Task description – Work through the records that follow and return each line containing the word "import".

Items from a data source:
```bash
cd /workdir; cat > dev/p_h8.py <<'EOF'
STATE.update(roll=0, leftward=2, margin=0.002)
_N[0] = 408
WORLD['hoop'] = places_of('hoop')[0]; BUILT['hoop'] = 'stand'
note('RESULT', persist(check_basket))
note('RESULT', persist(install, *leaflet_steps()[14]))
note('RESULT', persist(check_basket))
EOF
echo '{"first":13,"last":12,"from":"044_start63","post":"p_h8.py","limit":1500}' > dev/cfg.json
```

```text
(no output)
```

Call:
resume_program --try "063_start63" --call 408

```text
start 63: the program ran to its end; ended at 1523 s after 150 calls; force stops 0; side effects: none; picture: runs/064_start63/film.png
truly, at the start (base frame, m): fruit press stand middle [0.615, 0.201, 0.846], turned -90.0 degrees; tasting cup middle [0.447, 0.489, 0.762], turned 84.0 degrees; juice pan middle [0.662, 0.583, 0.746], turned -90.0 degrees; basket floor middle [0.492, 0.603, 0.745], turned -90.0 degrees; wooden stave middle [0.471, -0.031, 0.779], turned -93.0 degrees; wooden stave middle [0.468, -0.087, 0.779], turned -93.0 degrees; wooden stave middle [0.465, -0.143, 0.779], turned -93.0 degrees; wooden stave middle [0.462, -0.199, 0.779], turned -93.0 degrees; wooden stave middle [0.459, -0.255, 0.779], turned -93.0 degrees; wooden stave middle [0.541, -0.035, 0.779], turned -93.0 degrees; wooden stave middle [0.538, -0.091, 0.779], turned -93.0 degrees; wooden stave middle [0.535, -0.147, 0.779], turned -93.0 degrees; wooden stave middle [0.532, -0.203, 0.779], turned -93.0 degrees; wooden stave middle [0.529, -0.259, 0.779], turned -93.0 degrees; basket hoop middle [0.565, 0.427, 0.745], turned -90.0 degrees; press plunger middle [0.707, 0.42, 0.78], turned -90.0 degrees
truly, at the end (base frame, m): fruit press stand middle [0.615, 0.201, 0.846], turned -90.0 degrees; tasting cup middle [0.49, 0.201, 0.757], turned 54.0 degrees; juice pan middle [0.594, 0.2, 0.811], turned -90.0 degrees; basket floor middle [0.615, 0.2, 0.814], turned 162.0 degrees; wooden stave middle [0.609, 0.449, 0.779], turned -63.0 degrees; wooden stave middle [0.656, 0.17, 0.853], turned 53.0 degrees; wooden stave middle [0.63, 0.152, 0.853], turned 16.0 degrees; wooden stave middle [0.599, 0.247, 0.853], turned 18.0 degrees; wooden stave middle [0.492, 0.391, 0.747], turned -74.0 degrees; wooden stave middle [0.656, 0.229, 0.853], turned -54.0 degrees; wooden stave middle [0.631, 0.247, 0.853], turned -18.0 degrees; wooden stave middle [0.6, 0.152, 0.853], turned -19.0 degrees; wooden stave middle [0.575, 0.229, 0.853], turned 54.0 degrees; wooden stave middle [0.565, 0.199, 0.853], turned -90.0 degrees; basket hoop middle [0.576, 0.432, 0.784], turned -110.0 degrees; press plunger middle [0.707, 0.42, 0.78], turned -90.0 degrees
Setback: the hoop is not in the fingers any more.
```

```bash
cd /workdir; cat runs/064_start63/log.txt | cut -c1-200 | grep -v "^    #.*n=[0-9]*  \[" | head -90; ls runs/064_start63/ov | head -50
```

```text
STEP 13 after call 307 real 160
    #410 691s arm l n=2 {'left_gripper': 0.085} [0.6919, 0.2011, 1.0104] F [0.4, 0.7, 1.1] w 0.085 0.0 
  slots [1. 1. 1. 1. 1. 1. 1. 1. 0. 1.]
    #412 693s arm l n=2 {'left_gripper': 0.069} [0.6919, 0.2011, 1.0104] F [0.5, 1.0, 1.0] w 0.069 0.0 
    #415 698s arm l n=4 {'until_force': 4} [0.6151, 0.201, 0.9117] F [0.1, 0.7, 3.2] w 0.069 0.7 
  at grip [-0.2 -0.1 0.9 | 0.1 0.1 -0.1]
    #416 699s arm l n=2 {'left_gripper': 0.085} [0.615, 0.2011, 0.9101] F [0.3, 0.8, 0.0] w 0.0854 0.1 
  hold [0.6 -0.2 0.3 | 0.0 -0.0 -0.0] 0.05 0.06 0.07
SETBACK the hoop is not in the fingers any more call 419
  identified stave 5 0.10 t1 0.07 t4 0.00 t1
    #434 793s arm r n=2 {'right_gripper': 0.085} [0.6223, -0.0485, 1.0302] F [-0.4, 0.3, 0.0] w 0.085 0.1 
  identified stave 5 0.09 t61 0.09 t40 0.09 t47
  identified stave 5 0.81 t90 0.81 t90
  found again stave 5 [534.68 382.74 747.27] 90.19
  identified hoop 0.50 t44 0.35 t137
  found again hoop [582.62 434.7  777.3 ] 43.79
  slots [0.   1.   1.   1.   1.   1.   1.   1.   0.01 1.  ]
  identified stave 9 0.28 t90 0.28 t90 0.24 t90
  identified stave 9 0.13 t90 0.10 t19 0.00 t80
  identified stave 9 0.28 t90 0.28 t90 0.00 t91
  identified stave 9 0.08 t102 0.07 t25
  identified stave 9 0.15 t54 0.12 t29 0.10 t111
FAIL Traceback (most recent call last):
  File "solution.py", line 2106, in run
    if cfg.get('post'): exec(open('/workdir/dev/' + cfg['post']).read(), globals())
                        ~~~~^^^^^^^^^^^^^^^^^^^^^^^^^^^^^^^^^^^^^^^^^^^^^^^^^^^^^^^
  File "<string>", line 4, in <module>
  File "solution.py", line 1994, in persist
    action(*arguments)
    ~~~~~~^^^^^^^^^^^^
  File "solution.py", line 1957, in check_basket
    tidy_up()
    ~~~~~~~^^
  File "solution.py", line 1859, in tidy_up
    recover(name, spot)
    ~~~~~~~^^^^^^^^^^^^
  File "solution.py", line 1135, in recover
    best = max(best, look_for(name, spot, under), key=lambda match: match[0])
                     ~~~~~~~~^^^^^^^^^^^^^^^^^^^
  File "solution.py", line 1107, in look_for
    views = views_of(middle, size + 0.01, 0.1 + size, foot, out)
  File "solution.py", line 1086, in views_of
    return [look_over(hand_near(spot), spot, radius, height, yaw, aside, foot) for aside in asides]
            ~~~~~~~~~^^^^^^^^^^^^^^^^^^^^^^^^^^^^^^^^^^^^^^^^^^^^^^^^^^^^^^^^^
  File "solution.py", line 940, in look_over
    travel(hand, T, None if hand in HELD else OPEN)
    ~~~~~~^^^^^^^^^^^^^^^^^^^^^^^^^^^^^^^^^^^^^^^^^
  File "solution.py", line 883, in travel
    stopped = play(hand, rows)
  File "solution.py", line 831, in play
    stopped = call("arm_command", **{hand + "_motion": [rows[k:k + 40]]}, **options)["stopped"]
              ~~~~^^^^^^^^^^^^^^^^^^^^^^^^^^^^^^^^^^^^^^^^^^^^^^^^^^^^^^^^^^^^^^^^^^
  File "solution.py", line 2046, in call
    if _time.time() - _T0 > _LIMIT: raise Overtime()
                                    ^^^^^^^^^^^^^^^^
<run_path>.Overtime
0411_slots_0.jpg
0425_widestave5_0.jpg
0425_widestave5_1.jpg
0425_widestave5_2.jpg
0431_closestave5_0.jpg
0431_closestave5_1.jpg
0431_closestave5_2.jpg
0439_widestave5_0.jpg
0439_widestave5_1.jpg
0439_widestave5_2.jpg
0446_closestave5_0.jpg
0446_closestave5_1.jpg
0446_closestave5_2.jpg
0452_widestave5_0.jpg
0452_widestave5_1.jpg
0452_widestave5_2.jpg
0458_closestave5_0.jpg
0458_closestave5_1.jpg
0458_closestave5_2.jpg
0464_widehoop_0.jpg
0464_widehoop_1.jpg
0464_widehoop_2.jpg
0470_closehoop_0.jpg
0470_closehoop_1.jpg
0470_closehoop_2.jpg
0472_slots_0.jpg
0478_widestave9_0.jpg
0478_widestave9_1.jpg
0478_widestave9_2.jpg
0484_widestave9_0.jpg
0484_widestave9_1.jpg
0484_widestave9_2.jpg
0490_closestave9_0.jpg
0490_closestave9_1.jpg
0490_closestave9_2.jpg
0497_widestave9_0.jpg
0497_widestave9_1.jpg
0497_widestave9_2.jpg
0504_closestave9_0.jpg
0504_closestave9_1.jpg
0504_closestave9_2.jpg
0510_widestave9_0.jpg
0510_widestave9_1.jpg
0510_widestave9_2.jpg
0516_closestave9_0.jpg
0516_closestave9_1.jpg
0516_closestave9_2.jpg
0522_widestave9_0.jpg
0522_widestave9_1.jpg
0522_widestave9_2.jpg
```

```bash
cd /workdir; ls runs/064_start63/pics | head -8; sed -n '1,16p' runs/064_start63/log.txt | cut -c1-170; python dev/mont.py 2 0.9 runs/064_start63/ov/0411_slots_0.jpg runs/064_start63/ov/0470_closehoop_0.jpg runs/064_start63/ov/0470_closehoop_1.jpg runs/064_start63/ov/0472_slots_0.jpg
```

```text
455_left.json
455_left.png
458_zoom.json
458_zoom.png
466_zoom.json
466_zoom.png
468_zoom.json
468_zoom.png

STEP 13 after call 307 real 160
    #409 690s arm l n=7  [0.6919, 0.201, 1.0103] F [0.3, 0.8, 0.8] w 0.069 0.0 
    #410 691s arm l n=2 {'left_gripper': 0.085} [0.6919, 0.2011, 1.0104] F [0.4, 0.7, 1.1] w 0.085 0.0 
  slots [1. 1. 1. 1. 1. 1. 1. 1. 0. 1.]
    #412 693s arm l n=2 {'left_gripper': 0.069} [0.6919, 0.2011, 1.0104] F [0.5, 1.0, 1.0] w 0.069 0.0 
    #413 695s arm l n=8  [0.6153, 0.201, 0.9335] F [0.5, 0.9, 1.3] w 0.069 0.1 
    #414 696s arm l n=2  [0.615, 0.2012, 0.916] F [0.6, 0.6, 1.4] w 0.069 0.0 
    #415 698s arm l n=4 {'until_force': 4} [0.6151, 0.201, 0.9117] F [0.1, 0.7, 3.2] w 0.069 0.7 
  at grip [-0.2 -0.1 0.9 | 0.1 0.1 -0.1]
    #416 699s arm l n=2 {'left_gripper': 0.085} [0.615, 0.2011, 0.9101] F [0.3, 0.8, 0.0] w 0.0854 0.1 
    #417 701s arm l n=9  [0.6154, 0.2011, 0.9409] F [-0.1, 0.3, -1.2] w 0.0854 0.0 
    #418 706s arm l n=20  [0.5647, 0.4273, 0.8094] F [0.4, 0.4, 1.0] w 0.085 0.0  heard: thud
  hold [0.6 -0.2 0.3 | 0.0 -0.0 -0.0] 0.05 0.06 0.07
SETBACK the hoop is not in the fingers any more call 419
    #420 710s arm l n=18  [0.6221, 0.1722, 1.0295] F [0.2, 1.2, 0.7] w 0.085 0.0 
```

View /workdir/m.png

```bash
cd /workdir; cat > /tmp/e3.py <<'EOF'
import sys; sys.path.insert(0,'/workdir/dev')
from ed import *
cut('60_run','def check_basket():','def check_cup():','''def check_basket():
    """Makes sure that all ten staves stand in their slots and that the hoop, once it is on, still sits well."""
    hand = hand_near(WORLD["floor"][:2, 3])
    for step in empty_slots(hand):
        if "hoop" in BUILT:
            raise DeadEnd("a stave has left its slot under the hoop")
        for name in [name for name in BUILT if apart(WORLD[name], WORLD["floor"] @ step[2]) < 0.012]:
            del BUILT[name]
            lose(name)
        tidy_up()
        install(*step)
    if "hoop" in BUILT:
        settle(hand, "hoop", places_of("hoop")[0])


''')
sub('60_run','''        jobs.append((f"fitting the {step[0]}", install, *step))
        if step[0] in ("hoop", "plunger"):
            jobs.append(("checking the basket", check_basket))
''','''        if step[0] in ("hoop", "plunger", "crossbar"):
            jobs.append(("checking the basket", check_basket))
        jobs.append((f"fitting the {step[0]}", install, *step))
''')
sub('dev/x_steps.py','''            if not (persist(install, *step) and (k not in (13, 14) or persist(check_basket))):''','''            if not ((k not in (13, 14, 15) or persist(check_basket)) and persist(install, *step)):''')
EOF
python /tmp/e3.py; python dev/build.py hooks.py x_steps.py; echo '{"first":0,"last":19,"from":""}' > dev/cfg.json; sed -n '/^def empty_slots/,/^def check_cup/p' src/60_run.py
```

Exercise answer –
import sys; sys.path.insert(0,'/workdir/dev')
from ed import *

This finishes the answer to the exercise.